Team member after team member setting aside their wants or desires to love on, care for, get dirty (really dirty!!), getting peed, pooped, or vomited on by these precious little ones here. It has been such a blessed time...

Orphaned baby after orphaned baby or child, innocent and beautiful, all just needing to be shown love, care, tender human touch, Jesus' warm love...

My heart is touched... My heart is changed... My heart has fallen in love with this country AND with quite a few little ones... My heart has been so touched by some beautiful God loving God fearing older Ugandans...

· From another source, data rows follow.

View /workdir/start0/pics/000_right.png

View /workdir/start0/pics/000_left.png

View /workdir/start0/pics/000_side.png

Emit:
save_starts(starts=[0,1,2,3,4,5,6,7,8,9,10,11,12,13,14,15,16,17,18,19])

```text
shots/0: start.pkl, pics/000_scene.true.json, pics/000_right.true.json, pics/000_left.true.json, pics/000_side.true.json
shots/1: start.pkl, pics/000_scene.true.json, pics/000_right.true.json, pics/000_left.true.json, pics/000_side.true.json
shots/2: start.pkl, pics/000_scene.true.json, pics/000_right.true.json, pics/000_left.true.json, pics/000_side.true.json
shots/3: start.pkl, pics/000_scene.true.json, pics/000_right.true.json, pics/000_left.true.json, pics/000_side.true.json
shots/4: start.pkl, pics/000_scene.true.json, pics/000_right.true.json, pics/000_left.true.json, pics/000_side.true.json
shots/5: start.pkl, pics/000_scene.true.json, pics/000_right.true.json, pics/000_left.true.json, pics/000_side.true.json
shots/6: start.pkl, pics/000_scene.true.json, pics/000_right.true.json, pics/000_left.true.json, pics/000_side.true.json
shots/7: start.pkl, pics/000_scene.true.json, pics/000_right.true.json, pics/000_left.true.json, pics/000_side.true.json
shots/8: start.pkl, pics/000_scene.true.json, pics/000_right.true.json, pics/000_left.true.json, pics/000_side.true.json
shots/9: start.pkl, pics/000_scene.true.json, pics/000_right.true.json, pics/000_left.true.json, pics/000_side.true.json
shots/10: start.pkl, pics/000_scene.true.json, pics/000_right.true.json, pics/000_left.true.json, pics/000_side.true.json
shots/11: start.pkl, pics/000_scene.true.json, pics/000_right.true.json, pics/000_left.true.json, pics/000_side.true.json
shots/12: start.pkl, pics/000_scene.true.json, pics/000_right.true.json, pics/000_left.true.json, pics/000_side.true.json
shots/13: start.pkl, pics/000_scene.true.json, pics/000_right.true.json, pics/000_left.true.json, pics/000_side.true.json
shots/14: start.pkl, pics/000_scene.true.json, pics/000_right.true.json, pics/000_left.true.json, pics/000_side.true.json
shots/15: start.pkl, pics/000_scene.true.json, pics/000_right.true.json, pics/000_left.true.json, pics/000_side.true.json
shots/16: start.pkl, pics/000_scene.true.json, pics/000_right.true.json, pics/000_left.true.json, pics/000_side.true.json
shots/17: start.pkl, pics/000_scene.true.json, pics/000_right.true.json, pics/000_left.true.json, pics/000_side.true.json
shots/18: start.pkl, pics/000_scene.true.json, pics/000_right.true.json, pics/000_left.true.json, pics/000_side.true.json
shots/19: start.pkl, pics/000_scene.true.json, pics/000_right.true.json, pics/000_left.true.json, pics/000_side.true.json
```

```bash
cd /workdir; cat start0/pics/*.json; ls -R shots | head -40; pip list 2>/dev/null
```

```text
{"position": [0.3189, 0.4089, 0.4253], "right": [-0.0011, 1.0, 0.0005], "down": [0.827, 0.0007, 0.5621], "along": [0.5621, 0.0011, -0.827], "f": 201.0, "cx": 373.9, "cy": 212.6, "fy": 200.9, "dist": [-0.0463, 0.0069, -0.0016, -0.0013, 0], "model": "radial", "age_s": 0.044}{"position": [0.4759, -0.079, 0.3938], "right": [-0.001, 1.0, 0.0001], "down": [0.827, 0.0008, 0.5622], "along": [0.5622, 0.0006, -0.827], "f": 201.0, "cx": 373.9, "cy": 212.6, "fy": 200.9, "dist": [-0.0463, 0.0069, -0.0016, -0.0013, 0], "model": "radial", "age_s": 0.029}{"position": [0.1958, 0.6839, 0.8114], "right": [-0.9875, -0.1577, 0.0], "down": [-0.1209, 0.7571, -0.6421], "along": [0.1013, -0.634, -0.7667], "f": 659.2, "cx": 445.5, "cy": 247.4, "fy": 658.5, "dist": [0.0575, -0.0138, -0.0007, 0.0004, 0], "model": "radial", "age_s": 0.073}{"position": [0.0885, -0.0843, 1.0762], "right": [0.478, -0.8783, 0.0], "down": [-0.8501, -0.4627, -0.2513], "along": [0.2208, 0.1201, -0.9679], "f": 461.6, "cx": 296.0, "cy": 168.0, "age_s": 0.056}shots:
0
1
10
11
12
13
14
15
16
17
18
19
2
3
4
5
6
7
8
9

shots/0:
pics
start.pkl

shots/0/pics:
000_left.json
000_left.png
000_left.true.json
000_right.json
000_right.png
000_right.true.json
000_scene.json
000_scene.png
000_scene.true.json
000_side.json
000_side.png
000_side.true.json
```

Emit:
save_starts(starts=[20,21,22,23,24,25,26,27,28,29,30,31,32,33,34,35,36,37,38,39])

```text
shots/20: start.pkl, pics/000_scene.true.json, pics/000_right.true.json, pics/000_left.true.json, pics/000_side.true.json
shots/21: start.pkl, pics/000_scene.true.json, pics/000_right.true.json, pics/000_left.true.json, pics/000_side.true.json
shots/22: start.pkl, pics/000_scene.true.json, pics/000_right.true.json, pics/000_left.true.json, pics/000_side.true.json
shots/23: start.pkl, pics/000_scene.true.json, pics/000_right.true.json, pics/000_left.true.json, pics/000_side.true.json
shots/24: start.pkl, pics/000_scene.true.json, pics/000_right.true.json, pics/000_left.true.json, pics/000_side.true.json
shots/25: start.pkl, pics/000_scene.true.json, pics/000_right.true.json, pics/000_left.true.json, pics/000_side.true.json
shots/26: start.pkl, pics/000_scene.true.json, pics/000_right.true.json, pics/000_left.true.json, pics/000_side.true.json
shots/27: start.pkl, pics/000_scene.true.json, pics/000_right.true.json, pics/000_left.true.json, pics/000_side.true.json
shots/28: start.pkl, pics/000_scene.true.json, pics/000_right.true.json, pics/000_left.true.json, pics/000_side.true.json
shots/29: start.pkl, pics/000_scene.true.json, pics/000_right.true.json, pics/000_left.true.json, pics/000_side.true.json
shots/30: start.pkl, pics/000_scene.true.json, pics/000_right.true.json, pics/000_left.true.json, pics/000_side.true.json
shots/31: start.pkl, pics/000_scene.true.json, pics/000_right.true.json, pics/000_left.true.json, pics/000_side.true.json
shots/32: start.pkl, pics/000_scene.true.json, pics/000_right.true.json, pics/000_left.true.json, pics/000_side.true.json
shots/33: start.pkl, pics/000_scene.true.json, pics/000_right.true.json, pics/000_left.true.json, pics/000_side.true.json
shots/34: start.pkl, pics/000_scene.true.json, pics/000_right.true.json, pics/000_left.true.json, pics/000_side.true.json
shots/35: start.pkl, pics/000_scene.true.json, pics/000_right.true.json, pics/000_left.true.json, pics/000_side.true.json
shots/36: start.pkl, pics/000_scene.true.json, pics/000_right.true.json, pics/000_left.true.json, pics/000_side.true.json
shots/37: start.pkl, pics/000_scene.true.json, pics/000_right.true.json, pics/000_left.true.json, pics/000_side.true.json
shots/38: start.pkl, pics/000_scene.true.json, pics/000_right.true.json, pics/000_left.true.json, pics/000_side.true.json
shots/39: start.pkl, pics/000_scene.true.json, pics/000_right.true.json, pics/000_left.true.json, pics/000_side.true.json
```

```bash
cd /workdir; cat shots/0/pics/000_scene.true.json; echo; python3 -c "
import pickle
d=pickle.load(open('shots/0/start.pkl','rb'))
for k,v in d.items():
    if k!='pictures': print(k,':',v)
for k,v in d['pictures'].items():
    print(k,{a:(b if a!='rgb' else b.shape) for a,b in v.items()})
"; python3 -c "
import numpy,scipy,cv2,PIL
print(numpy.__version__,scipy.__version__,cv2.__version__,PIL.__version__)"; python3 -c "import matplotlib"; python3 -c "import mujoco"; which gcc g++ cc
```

My biggest prayer is that The Lord will use all of this... Not allow my heart to forget the precious things He has taught me here... That He will direct our footsteps and continually open up our hearts wide to HIS will and plans for our lives...

7 comments:

Anonymous said...


Oh wow what a prayer. Ill be praying that for you too. It has been so wonderful to hear about your adventures. It has touched me more than I can explain. At a time I'm deeply trying to wrestle with what my calling is and how to obey it-well, the timing of your trip couldn't have been more perfect. I would love to hear your thoughts on the solution to the deprivation and poverty. Is it to be the hands and feet of Jesus, is it being a prayer warrior for political change, or pouring money in, or all of them? Maybe there isn't an answer. But I feel we must be able to be at least a small part of the solution. Rest well on your trip home :o) And enjoy those first cuddles arriving back home! X

Kim Thompson said...

I can totally relate to what you are feeling, only I have not gone to Uganda...yet. :) Our family has felt these same stirrings the past year and are also praying about what the Lord has for us in the future. I will pray for your family as you wait on HIM in this! I have loved following your trip!!! Many blessings as you head home!

Kings said...

Love u...xoxo

Kings said...

Love u...xoxo

crzy4myfam said...

Thank you for posting about your experience! Life changing...beautiful...seeing it and feeling it through your writings. Thank you! My children and I read each day...looking forward to the next day. My oldest daughter is wondering what group you went through...your church or an organization? She is turning 17 and feeling the pull to the mission field. So she has many questions and is researching, praying and asking questions. Would you mind sharing when you get a second? (my email is:inhimwelive14@gmail.com) Blessings! Becca

Samantha said...

Sara and boys,
Praise the Lord for this amazing opportunity! Thank you for sharing the raw truth about the conditions of the people there...physical and spiritual...you have stirred so many hearts...one almost 18 year old girl's heart for sure! Can't wait to visit about it all. :) Enjoy those precious loves and hugs from your wee ones...love you so much friend, I'll be praying for you...my boots are still on! :)

Unknown said...

What a wonderful life changing experience! I so hope to go to Africa soon with our medical mission team, it sounds as amazing as I imagine! So happy for you and praying for an easy transition.